Наконец, новелла, которую я считаю лучшей во всей книге и для которой не пожалел бы слова «классическая» (если бы надо было раздавать этикетки). Это «Новый Кратки-Башик» Хаймито фон Додерера, умершего а 1966 году. Все свое главное написавший после войны, он все же еще наш современник. Это большой писатель и в то же время удивительный в современной культуре феномен. Я чувствую и понимаю Бернхарда, когда он к жизни подходит с той стороны, где она превратилась в страшный кошмар отчаяния, но люблю Додерера за его глубоко позитивный взгляд на жизнь. Хотя и поражаюсь до глубины души его вере в то, что погруженность человека, душевная и физическая, в жизнь окружающего мира, его открытость этому миру всеми чувствами, всеми фибрами души может спасти человека от бед, провести мимо всех опасностей. Словно две войны не научили его тому, что беды косят людей, несмотря на все их жизнелюбие! Тут остается только поражаться… Но надо еще знать, что в двух крупнейших австрийских писателях XX века Додерере и Бернхарде (неважно, что второй почти на 40 лет младше первого и лучших своих произведений, может быть, еще и не написал) — дожила до наших дней старая мощная традиция австрийской культуры, коренящаяся в барокко и еще раньше. Но только дожила она в расколовшемся виде; так что отчаяние одного это как бы оборотная сторона абсолютной позитивности другого. Этой старинной традиции было свойственно смотреть на вещи земные, на все временное как на тлен и это временное снимать вечностью, идеальным; но, с другой стороны, вечное не отодвигалось в заоблачную даль и не жило над облаками, как шиллеровский бог, а оно тоже присутствовало как-тο в земных вещах, подспудно, как идеал, лишь чуть присыпанный с поверхности наслоениями времени, да искореженный стараниями людей.

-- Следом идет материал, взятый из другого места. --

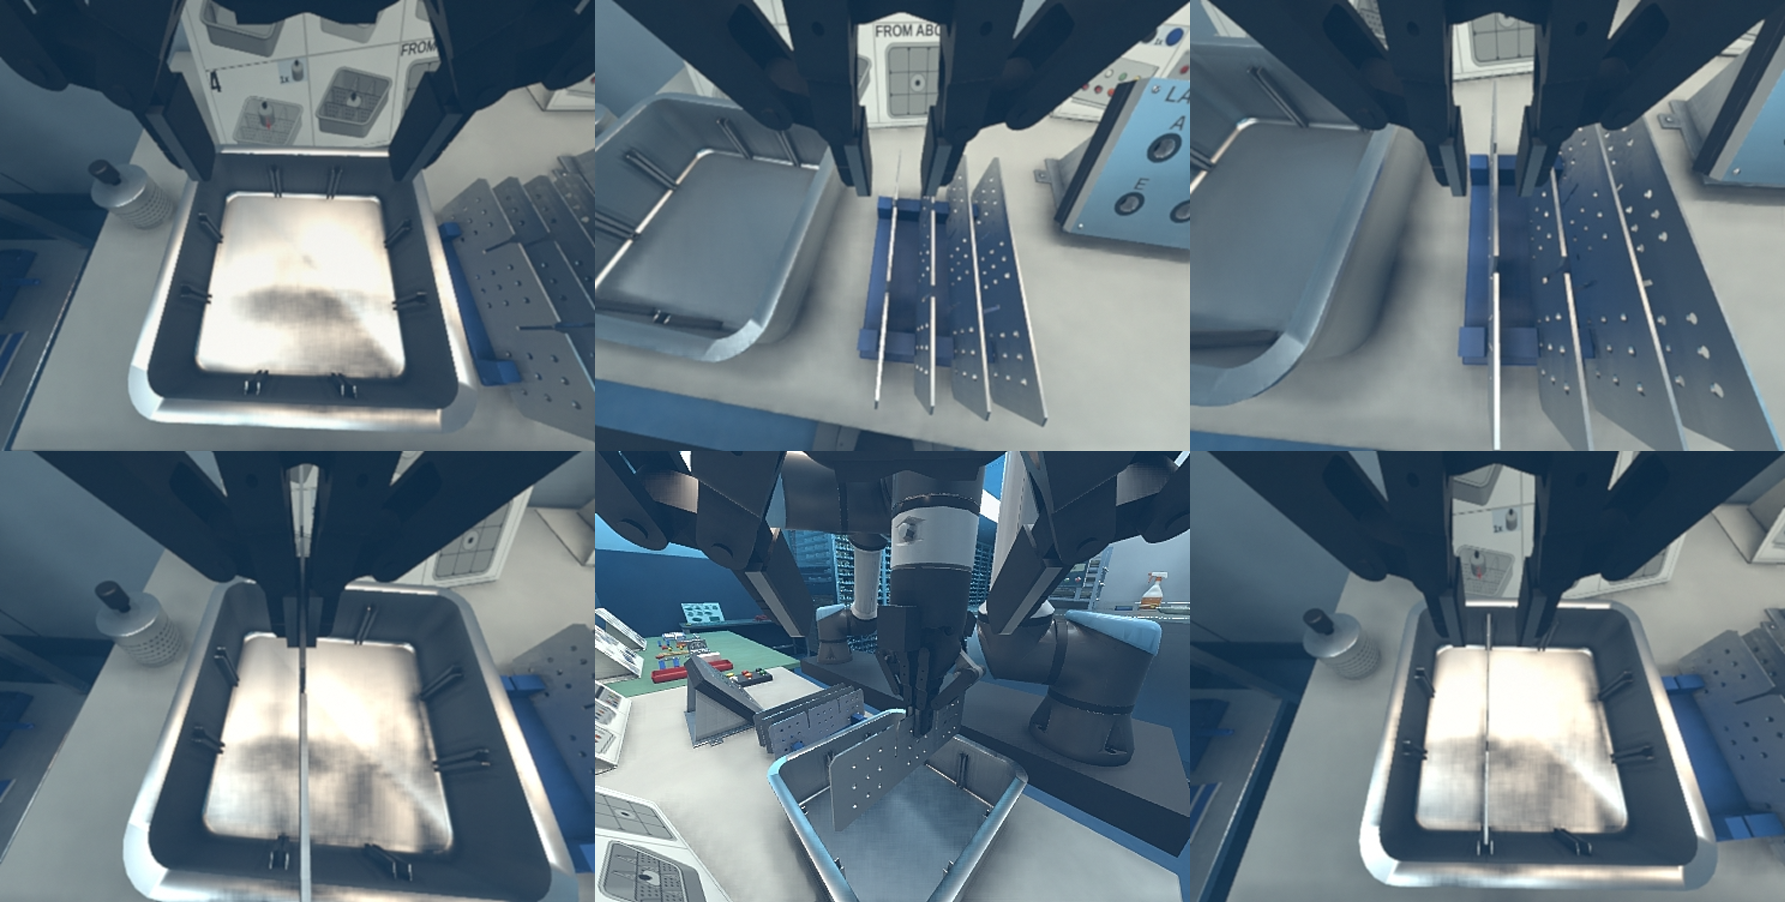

К тому же ведь жизнелюбие и вытекало из бренности всего существующего; несомненно (не знаю, все ли так думают), что самая лучшая радость — это та, которая замешана на печали, и лучше всего веселится тот, кто знает о своей скорой гибели, и даже искусство и природу лучше всего чувствует человек перед смертью (см. Достоевского), — и Барбара Фришмут а своем рассказе очень тонко почувствовала это. Выбранный для сборника небольшой рассказ Додерера — писателя, нуждавшегося в больших пространствах эпоса, — заключает в себе глубину мировосприятия (коль скоро жизнелюбие не пустое и беспроблемное), которое тут угадывается в тоне целого: рассказ как цельность из соуравновешенных неразрешенностей. Даже и на таком узком пространстве не камерность, но сжатая, ощутимая широта. С этим рассказом связана и одна из наибольших переводческих, творческих удач в книге: перевод, выполненный С.А. Ошеровым, не изнанка ковра, он передает тон оригинала безошибочно точно — адекватно тому, насколько то в человеческих силах.
Печатается по изданию: Литературное обозрение. М., 1983. № 2. С. 66–69.
Рецензия на состав избранных произведений Германа Броха
Нет никакого сомнения в том, что всякому рецензенту, перед которым лежит план предполагаемого издания «избранного» Германа Броха на русском языке, первым делом захочется приветствовать такое начинание. Такие слова в этом случае перестают быть формальной фразой, выражающей «просто» почтительное и «теплое» отношение рецензента к изданию, а значит много больше и должны пониматься буквально и со всем вложенным в них пафосом.
Действительно: у Германа Броха на русской почве — несчастная, фатальная судьба. Ведь он по сути дела никогда не издавался по-русски, если не считать 2–3 переведенных в разное время рассказов, да сборника рассказов, выходящего в этом году в Ленинграде. Эта «непереведенность» Броха на русский язык и недоступность, даже неизвестность его широкому читателю у нас, совершенно непростительное, ничем не оправданное упущение.